I am about to leave the country to work abroad. But I am having doubts about leaving because my recruitment agency told me that there will be changes in my contract. When I asked why, the manager told me that the foreign employer requested the changes. May I ask if my recruitment agency can make last-minute changes? Can I sue the recruitment agency? If so, what case can I file?
Overseas employment contracts are submitted to the Department of Labor and Employment (DoLE) for approval. Once approved, the terms and conditions of the contract cannot be changed to the detriment of the overseas Filipino worker without the approval of the Labor department. Otherwise, there will be contract substitution. Such practice is expressly prohibited by law and is classified as a form of illegal recruitment.
The Migrant Workers and Overseas Filipinos Act of 1995 defines illegal recruitment as follows:
“For purposes of this Act, illegal recruitment shall mean any act of canvassing, enlisting, contracting,
transporting, utilizing, hiring or procuring workers and includes referring, contract services, promising or advertising for employment abroad, whether for profit or not, when undertaken by non-licensee or non-holder of authority… It shall likewise include the following acts, whether committed by any person, whether a non-licensee, non-holder, licensee or holder of authority:
(i) To substitute or alter to the prejudice of the worker employment contracts approved and verified by the Department of Labor and Employment from the time of actual signing thereof by the parties up to and including the period of the expiration of the same without the approval of the Department of Labor and Employment;” (Sec. 6 (i), Republic Act 8042 as amended by RA 10022)

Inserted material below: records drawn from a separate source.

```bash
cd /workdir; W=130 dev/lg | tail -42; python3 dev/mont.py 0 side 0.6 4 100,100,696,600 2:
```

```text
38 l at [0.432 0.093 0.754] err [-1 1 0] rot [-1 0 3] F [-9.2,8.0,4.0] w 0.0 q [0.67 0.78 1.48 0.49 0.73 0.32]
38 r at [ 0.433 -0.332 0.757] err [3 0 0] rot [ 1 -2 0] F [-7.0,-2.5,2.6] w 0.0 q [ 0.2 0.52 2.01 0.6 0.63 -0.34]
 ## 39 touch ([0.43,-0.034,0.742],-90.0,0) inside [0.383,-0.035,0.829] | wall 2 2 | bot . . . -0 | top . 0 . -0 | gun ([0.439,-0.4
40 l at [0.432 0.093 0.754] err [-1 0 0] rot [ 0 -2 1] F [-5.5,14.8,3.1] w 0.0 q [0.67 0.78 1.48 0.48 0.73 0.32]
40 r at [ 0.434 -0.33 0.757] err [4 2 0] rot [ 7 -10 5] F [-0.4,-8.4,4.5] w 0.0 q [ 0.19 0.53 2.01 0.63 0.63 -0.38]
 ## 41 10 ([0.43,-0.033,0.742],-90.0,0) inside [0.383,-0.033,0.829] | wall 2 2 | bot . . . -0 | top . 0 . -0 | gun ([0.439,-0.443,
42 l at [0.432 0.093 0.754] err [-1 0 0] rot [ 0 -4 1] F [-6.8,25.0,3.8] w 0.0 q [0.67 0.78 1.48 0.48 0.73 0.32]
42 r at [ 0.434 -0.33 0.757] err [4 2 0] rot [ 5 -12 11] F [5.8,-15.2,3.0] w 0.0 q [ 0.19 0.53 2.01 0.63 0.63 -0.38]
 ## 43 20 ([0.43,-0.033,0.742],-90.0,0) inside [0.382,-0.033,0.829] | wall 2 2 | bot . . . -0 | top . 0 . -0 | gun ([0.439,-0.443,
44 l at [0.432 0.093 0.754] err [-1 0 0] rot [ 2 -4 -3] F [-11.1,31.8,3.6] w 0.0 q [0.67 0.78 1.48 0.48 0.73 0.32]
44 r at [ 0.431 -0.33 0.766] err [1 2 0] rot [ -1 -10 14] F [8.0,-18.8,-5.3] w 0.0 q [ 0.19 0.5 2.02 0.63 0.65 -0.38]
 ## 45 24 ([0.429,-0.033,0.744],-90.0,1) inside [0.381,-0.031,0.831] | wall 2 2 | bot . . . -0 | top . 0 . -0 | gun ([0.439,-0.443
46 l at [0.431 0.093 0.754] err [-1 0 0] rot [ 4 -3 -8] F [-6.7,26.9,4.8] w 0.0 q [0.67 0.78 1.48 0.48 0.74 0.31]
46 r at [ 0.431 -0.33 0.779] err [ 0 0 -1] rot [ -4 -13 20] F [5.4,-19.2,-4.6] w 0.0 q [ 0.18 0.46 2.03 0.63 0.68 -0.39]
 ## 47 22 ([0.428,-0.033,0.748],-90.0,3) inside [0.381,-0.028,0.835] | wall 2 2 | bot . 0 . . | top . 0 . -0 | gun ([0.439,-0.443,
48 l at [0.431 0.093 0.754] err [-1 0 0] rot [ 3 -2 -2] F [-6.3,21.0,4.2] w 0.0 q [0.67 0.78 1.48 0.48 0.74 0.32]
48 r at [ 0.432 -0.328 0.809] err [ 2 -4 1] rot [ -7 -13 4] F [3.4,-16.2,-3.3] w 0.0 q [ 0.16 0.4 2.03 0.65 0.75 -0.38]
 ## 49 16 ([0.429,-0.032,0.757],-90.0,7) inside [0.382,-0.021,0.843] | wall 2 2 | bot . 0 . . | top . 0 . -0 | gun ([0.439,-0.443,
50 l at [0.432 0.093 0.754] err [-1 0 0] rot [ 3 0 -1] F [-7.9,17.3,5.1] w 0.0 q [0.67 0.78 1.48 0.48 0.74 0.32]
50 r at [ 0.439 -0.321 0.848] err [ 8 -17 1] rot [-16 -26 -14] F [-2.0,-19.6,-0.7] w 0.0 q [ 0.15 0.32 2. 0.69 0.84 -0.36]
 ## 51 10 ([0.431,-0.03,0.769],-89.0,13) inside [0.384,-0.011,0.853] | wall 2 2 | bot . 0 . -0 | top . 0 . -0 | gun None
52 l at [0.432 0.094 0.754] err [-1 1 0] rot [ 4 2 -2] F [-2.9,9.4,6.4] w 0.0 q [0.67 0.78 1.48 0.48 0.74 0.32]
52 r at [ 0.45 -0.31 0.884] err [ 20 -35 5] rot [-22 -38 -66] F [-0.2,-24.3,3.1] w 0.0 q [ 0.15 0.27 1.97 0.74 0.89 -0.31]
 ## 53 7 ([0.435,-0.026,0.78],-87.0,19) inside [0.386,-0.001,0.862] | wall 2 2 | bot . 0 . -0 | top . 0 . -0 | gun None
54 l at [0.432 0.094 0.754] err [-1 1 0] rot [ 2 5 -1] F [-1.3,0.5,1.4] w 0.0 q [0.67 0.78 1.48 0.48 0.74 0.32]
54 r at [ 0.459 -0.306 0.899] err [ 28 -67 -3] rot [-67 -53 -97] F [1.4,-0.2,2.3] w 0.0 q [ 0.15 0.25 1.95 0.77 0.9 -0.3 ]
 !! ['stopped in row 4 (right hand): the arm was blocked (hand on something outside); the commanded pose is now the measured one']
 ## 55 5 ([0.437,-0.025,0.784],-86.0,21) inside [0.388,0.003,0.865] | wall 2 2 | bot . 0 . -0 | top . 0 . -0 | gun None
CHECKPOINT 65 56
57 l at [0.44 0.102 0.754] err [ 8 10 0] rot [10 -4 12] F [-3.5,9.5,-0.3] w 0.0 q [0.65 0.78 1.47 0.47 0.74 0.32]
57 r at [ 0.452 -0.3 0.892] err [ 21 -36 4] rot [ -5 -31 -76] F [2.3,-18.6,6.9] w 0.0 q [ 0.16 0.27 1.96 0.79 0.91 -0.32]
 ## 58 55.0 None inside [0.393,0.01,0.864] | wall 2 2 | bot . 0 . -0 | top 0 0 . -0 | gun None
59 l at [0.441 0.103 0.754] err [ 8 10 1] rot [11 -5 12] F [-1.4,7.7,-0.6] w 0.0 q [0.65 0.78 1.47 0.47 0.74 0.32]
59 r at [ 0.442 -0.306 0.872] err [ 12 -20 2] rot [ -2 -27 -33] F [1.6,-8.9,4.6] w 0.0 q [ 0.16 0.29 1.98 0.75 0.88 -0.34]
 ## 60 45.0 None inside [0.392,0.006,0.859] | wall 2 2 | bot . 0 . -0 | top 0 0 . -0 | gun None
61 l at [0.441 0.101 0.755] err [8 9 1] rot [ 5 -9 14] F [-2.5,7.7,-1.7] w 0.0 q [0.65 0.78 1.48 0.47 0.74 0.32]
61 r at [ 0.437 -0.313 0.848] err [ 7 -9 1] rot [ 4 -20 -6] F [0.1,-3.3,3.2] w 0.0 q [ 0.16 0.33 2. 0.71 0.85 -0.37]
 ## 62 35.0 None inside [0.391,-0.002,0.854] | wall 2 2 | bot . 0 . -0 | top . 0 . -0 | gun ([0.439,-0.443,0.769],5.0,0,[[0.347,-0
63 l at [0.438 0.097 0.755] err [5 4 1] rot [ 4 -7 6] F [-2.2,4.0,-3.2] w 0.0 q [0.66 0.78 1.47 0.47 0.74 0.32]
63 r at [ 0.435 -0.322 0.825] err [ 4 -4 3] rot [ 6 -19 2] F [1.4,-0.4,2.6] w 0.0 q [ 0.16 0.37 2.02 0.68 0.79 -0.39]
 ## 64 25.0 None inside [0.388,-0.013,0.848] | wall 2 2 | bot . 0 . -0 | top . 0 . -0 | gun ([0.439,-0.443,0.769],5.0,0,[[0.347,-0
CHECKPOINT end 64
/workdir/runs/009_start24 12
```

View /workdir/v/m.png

Clearly, the law mandates that in order to make a valid alteration, the concerned recruitment agency needs to seek the approval of the DoLE. Hence, a recruitment agency cannot alter, on its own, the terms and conditions of a contract approved and verified by the DoLE. This is true even if the alteration is requested by the foreign principal. The proscribed or prohibited alteration refers to one that is prejudicial to the concerned overseas Filipino worker, which is reasonable considering that the measure is instituted to protect OFWs against the unscrupulous practice of changing the terms and conditions to their detriment.
In case of contract substitution, the aggrieved OFW can file a criminal complaint for illegal recruitment punishable with imprisonment and fine under Section 7 of the Migrant Workers and Overseas Filipinos Act of 1995. In addition, the aggrieved OFW may also file an administrative complaint for violation of recruitment rules and regulations against the recruitment agency before the Philippine Overseas Employment Administration (POEA), which is punished with suspension of license on the first three offenses, and cancelation of license on the fourth offense. (Sec. 143 (q), Rule III, Revised POEA Rules and Regulations Governing the Recruitment of Land-based Overseas Filipino Workers of 2016, and Sec. 123 (B) (2), Rule III, 2016, Revised POEA Rules and Regulations Governing the Recruitment and Employment of Seafarers)
Applied to your case, it is necessary to determine if the changes to be made on your contract were approved by the Labor department and if such changes will be detrimental to you. In they were not, then your agency has committed the proscribed or forbidden practice of contract substitution. In such a case, you may file the appropriate criminal and administrative complaint against your agency.
We find it necessary to mention that this opinion is solely based on the facts you have narrated and our appreciation of the same. The opinion may vary when the facts are changed or elaborated. We hope that we were able to enlighten you on the matter.